Thus, the most promising and numerous efforts made hitherto were directed towards the formulation of emulsions between liquid hydrocarbons and water in the presence of emulsifiers (surfactants) for the purpose of uniformly dispersing the water in the hydrocarbon phase in the form of droplets of the smallest possible size.
For example, European Patent Application EP-A-475,620 describes microemulsions of a diesel fuel with water, which contain a cetane improver and an emulsifying system comprising a hydrophilic surfactant and a lipophilic surfactant. These surfactants are selected from ethoxylated C12-C18 alkylammonium salts of a C9-C24 carboxylic or sulphonic acid: the hydrophilic surfactant contains at least six ethylene oxide units, while the lipophilic surfactant contains less than six ethylene oxide units.
European Patent Application EP-A-630,398 describes a fuel in the form of an emulsion consisting of a hydrocarbon fuel, from 3 to 35% by weight of water and at least 0.1% by weight of an emulsifying system consisting of a sorbitan oleate, a polyalkylene glycol and an ethoxylated alkylphenol.
International Patent Application WO 97/34969 describes an emulsion between water and a hydrocarbon, for example a diesel fuel. This emulsion is stabilized by adding an emulsifier consisting of a sorbitan sesquioleate, a polyethylene glycol monooleate and an ethoxylated nonylphenol. This emulsifier has an overall HLB (hydrophilic-lipophilic balance) value of from 6 to 8.
A process for producing a stabilized emulsion of a liquid fuel and water is described in European Patent Application EP-A-812,615. This process involves preparing a first emulsion by mixing the fuel, the water and a surfactant, and subsequently mixing the emulsion thus obtained with more water to give the final emulsion. The emulsion is stabilized using a hydrophilic surfactant or a lipophilic surfactant, or a mixture thereof. Lipophilic surfactants which can be used are fatty acid esters of sorbitol, for example sorbitan monooleate, while hydrophilic surfactants which are suitable for this purpose are fatty acid esters of sorbitol containing a polyoxyalkylene chain, for example polyoxyethylene sorbitan trioleate. Further stabilization of the emulsion can be obtained by adding ethylene glycol or a polyethylene glycol.
International Patent Application WO 92/19701 describes a process for reducing the emission of NOx from a gas turbine, in which an emulsion of water with a diesel fuel is used.
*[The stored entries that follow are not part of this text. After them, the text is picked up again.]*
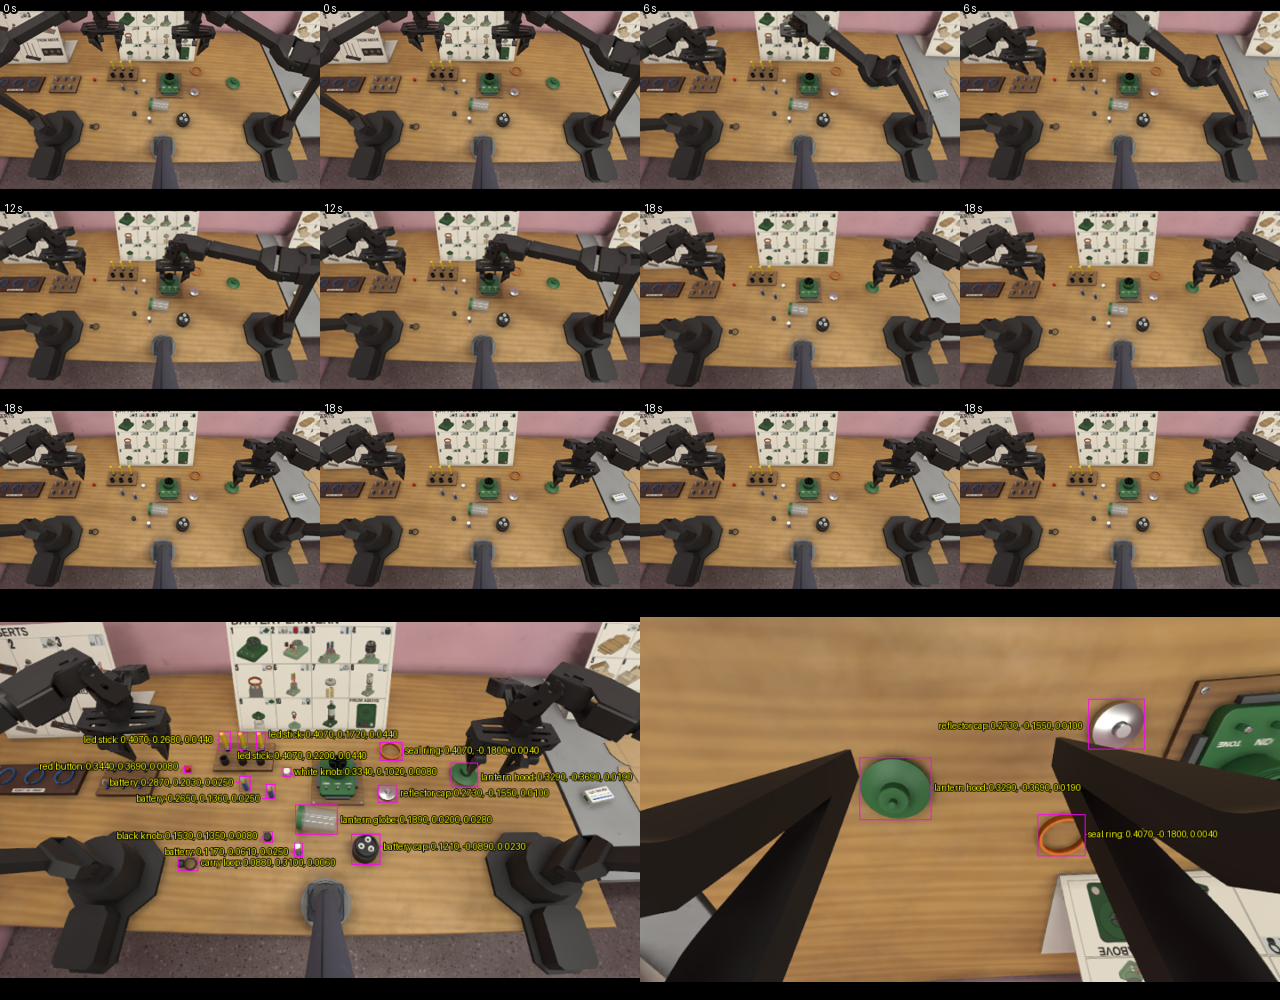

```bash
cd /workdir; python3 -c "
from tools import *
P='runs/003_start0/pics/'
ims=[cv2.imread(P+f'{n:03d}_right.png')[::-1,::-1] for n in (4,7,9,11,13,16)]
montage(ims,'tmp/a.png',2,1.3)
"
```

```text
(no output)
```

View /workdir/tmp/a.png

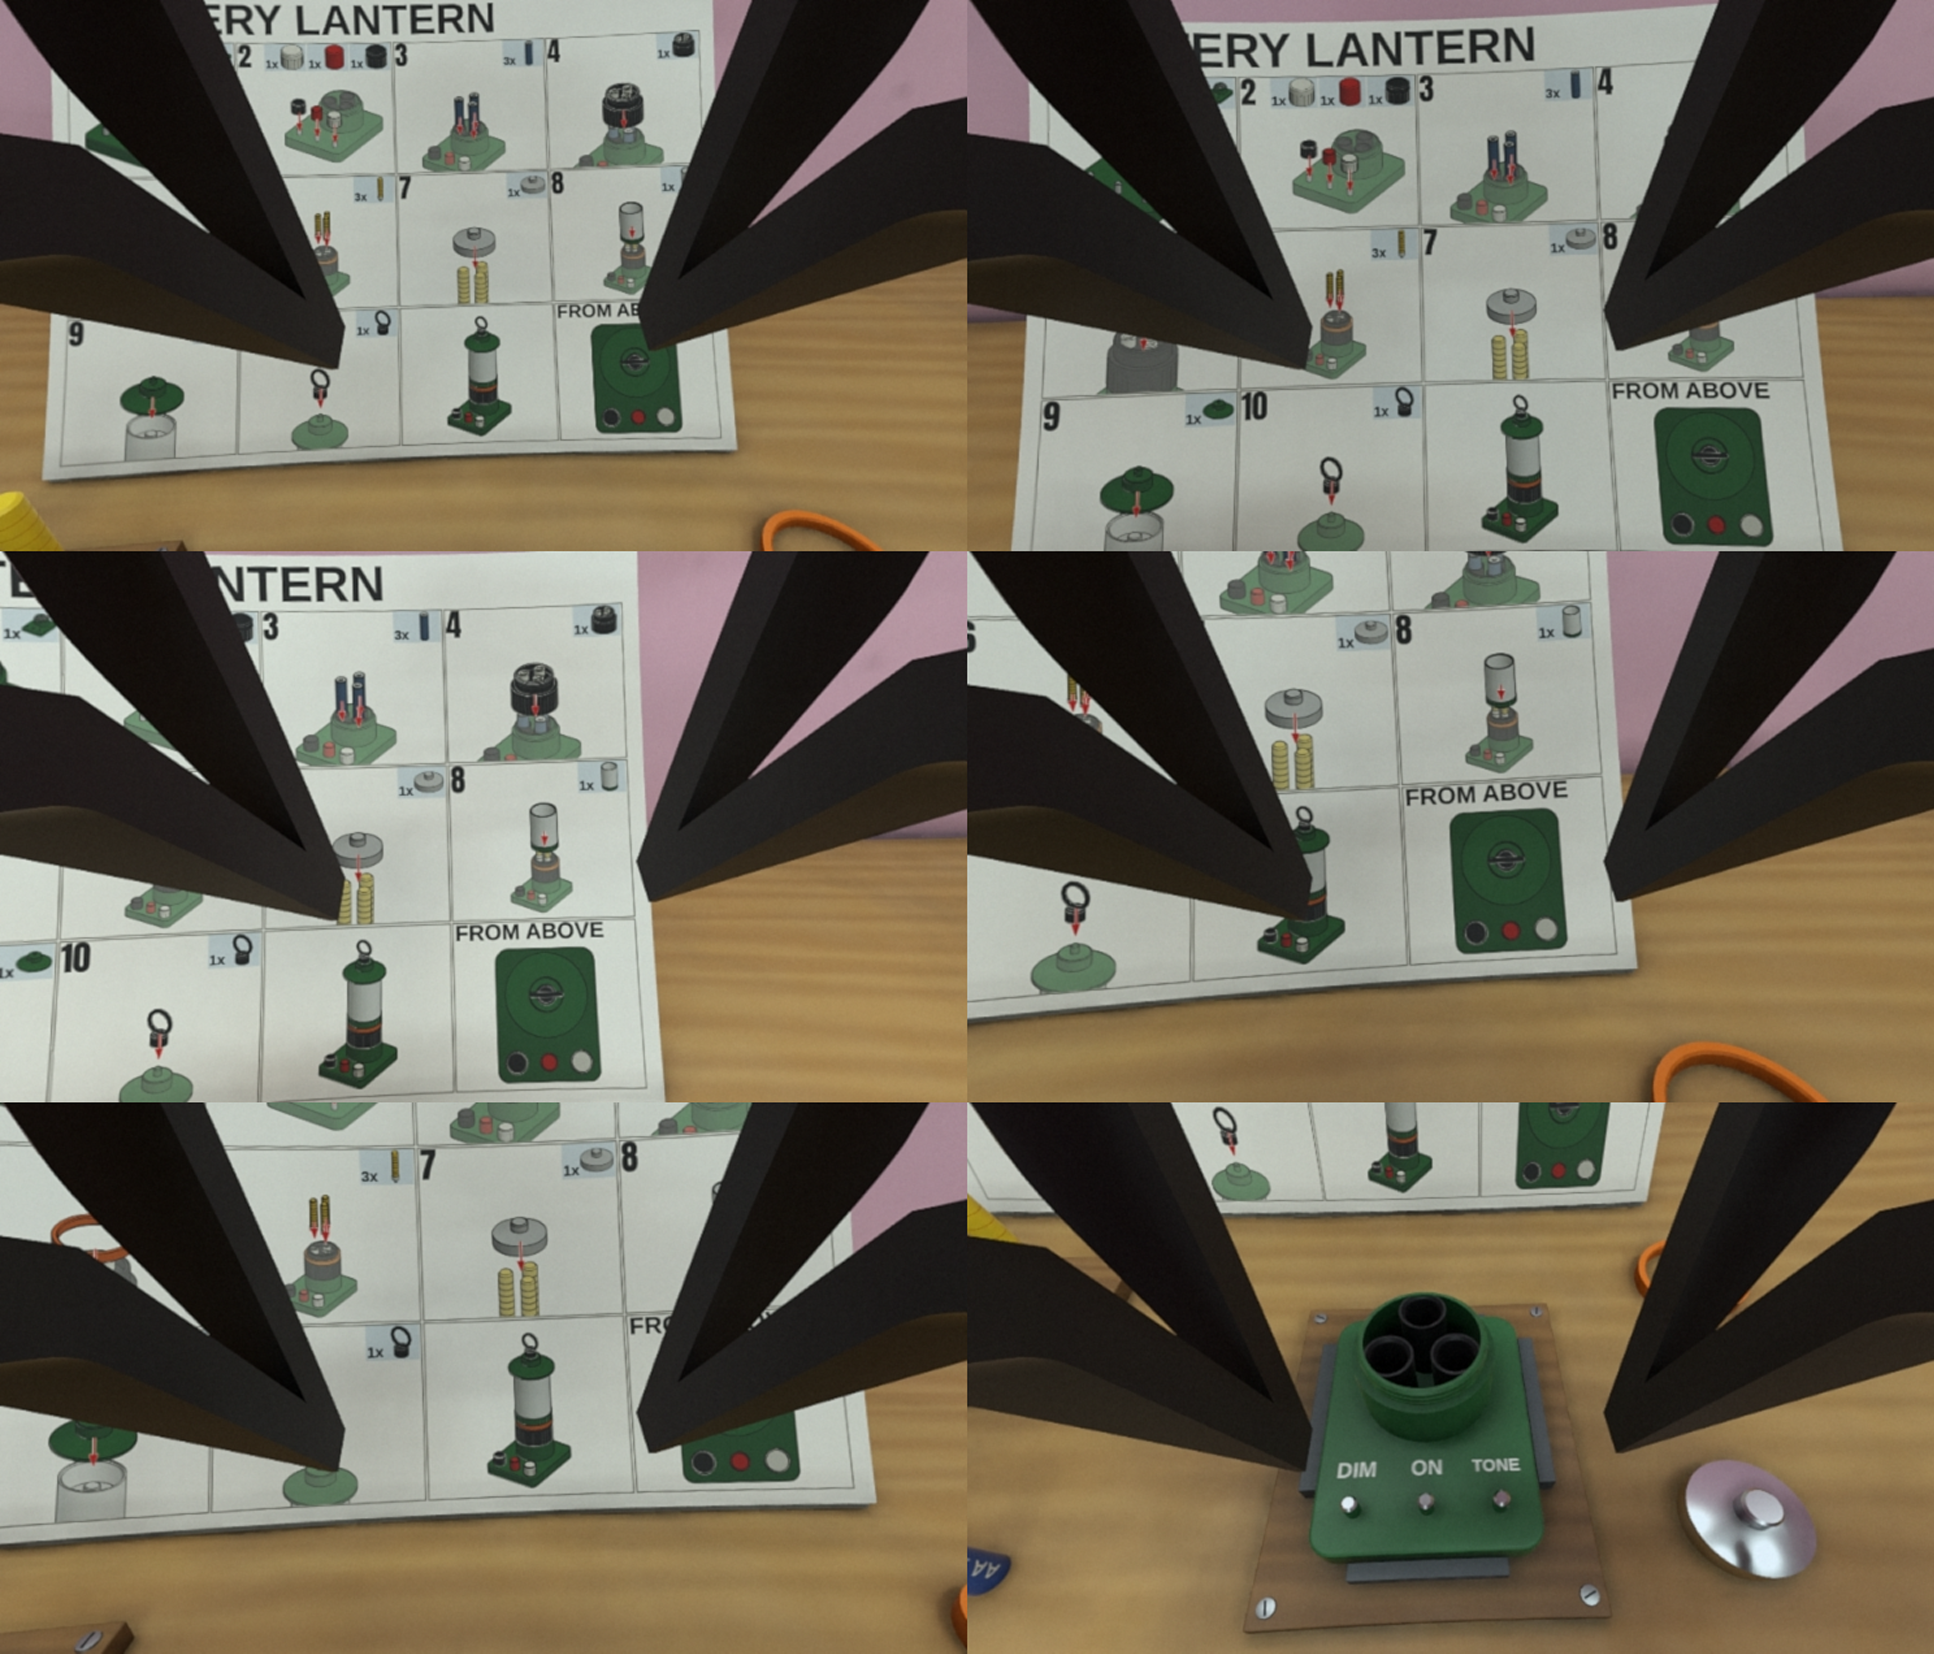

The emulsion is stabilized by adding an emulsifier selected from: alkanolamides obtained by condensing an alkylamine or hydroxyalkylamine with a fatty acid; and ethoxylated alkylphenols. The emulsifier preferably has a HLB value of less than or equal to 8. Physical stabilizers such as waxes, cellulose derivatives or resins can be added to improve the stability. As described in patent application WO 93/07238, the above emulsion can be further stabilized by adding a difunctional block polymer with a primary hydroxyl end group, in particular a copolymer containing propylene oxide/ethylene oxide blocks.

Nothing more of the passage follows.